A Low Carb food list – Change your lifestyle
A low-carb diet is a lifestyle change that restricts carbohydrates. The below examples for a low carb food list consist of Low Carbs and high fats and protein. The bad stuff is found in sugary foods, pasta and bread.
There have been numerous studies regarding the LCHF lifestyle, they all have come to the conclusion that this Low carb diet aids in weight loss and energy provision.
The Low Carb food list
The foods you eat and the portions thereof will be determined by many factors. How healthy you are, how much weight you want to lose and how much you exercise. Please keep in mind, that these are merely guidelines and you should eat how much makes you feel comfortable and full.
What should you stay away from
- Sugar: Soft drinks, fruit juices, agave, candy, ice cream and many others.
- Gluten Grains: Wheat, spelt, barley and rye. Includes breads and pastas.
- Trans Fats: “Hydrogenated” or “partially hydrogenated” oils.
- High Omega-6 Seed- and Vegetable Oils: Cottonseed, soybean, sunflower, grapeseed, corn, flower and canola oils.
- Artificial Sweeteners: Aspartame, Saccharin, Sucrose, Cyclamates and Acesulfame Potassium. Use Stevia instead.
- “Diet” and “Low-Fat” Products: Many dairy products, cereals, crackers, etc. As they have insane amounts of sugar added to compensate for the loss of fat.
- Highly Processed Foods: If it looks like it was made in a factory, don’t eat it.
Take some time and start to look at food labels. It is all about making the right choices.
What you should eat instead.
These whole foods are unprocessed and should be the base of any good diet plan.
- Meat: Beef, lamb, pork, chicken and others. Grass-fed is best.
- Fish: Salmon, trout, haddock and many others. Wild-caught fish is best.
- Eggs: Omega-3 enriched or pastured eggs are best.
- Vegetables: Spinach, broccoli, cauliflower, carrots , asparagus, cabbage, celery, Zucchini, Tomato, onions, mushrooms, lettuce, beans, eggplant, peppers, squash and brussel sprouts.
- Fruits: Apples, oranges, pears, blueberries, strawberries.
- Nuts and Seeds: Almonds, walnuts, sunflower seeds, etc.
- High-Fat Dairy: Cheese, butter, heavy cream, yogurt.
- Fats and Oils: Coconut oil, butter, lard, olive oil and cod-fish liver oil.
If your main goal is to lose weight, try not to eat more than 1 portions of fruit a day and watch out how much cheese you consume.
If you are doing this as a lifestyle choice and are not aiming to lose weight then you can have the below foods on the odd occasion. Remember, too much of something can be bad.
- Potatoes, sweet potatoes and some others.
- Non-gluten grains: Rice, oats, quinoa and many others.

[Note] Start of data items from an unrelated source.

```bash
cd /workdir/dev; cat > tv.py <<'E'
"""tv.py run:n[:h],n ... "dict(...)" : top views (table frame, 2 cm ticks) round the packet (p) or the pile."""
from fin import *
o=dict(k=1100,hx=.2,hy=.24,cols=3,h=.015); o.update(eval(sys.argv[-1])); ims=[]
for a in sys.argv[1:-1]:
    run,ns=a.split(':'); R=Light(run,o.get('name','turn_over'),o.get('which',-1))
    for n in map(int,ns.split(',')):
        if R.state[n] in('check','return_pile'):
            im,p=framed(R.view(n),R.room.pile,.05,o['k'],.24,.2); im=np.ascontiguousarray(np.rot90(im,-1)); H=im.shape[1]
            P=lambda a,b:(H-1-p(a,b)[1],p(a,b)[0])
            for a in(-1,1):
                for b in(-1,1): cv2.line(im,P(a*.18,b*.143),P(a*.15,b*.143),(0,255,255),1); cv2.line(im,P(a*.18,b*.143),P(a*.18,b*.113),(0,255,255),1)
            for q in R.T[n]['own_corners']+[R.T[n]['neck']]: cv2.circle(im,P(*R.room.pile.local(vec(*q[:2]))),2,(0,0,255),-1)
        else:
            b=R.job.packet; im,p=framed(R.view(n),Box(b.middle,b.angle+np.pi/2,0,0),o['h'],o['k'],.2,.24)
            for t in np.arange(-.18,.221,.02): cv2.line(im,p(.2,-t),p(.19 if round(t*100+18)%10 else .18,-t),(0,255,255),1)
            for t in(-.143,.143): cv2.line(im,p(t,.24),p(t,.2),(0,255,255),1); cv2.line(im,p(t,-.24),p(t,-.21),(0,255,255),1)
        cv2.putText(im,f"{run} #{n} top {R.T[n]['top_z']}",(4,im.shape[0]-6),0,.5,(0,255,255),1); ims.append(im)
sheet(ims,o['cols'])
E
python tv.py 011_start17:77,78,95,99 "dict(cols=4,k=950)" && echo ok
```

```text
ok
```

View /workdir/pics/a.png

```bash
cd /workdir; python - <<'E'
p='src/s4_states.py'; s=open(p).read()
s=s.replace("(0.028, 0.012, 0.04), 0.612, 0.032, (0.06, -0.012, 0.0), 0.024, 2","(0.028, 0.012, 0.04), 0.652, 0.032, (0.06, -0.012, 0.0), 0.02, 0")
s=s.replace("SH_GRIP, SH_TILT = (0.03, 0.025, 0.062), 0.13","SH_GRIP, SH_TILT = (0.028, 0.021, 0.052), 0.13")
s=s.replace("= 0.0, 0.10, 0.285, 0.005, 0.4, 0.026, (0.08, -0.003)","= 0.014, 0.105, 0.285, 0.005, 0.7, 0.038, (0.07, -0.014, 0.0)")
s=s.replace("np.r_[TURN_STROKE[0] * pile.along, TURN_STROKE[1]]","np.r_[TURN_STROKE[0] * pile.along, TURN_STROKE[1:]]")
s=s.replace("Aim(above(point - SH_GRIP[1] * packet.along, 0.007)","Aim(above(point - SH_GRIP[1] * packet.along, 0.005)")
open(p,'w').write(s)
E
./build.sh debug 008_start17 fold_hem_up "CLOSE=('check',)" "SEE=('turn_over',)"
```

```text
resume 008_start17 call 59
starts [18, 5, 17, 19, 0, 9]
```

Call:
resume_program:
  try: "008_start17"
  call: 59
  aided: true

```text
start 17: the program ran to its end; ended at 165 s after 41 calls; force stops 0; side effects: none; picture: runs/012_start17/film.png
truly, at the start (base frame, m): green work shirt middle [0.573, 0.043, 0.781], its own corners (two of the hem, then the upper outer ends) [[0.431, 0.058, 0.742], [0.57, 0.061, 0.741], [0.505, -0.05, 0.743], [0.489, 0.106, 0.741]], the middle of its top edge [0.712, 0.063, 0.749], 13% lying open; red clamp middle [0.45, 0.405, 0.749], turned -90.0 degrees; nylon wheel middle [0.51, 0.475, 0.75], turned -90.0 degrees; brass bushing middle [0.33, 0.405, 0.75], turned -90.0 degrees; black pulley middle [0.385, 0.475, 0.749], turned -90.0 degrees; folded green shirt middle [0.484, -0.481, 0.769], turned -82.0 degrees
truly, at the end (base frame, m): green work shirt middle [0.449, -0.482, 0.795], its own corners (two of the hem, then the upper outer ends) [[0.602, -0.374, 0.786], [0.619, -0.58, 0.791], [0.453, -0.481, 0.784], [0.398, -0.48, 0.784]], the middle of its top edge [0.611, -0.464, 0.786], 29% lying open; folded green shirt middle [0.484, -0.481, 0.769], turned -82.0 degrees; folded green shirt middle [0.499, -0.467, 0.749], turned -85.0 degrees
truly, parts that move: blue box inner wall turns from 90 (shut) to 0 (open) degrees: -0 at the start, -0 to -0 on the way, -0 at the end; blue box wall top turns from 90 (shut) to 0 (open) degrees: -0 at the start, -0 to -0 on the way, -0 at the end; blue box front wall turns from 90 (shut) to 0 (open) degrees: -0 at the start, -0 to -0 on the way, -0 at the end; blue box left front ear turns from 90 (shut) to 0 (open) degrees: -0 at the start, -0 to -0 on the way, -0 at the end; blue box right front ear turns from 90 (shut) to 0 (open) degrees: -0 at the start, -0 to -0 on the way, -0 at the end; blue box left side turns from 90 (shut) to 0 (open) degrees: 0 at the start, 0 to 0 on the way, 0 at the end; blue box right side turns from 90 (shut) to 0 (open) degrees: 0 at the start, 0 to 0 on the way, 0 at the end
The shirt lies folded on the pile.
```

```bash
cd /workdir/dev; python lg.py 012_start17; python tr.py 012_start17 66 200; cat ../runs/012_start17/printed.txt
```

- Legumes: Lentils, black beans, pinto beans, etc.
The below two favorites are for a definite sometimes when it comes to a Low carb food list.
- Dark Chocolate: Choose organic brands with 70% cocoa or higher.
- Wine: Choose dry wines with no added sugar or carbs.
Both dark chocolate and alcohol will hinder your progress if you eat/drink too much.
Things you can drink.
- Sugar-free carbonated beverages, like sparkling water.
- A Sample Low-Carb food plan for 7 days.
This Low carb food plan supplies your body with less than 50 grams of total carbs per day, if you are healthy and active you can go beyond that.
- Breakfast: Omelette with various vegetables, fried in butter or coconut oil.
- Lunch: Grass-fed yogurt with blueberries and a handful of almonds.
- Dinner: Cheeseburger (no bun), served with vegetables and salsa sauce.
- Breakfast: Bacon and eggs.
- Lunch: Leftover burgers and veggies from the night before.
- Dinner: Salmon with butter and vegetables.
- Breakfast: Eggs and vegetables, fried in butter or coconut oil.
- Lunch: Shrimp salad with some olive oil.
- Dinner: Grilled chicken with vegetables.
- Breakfast: Omelet with various vegetables, fried in butter or coconut oil.
- Lunch: Smoothie with coconut milk, berries, almonds and protein powder.
- Dinner: Steak and veggies.
- Breakfast: Bacon and Eggs.
- Lunch: Chicken salad with some olive oil.
- Dinner: Pork chops with vegetables.
- Breakfast: Omelet with various veggies.
- Lunch: Grass-fed yogurt with berries, coconut flakes and a handful of walnuts.
- Dinner: Meatballs with vegetables.
- Breakfast: Bacon and Eggs.
- Lunch: Smoothie with coconut milk, a bit of heavy cream, chocolate-flavoured protein powder and berries.
- Dinner: Grilled chicken wings with some raw spinach on the side.
If you are active and these meals tend not to full you as you would prefer, you can top them up with as much low carb vegetables as you wish.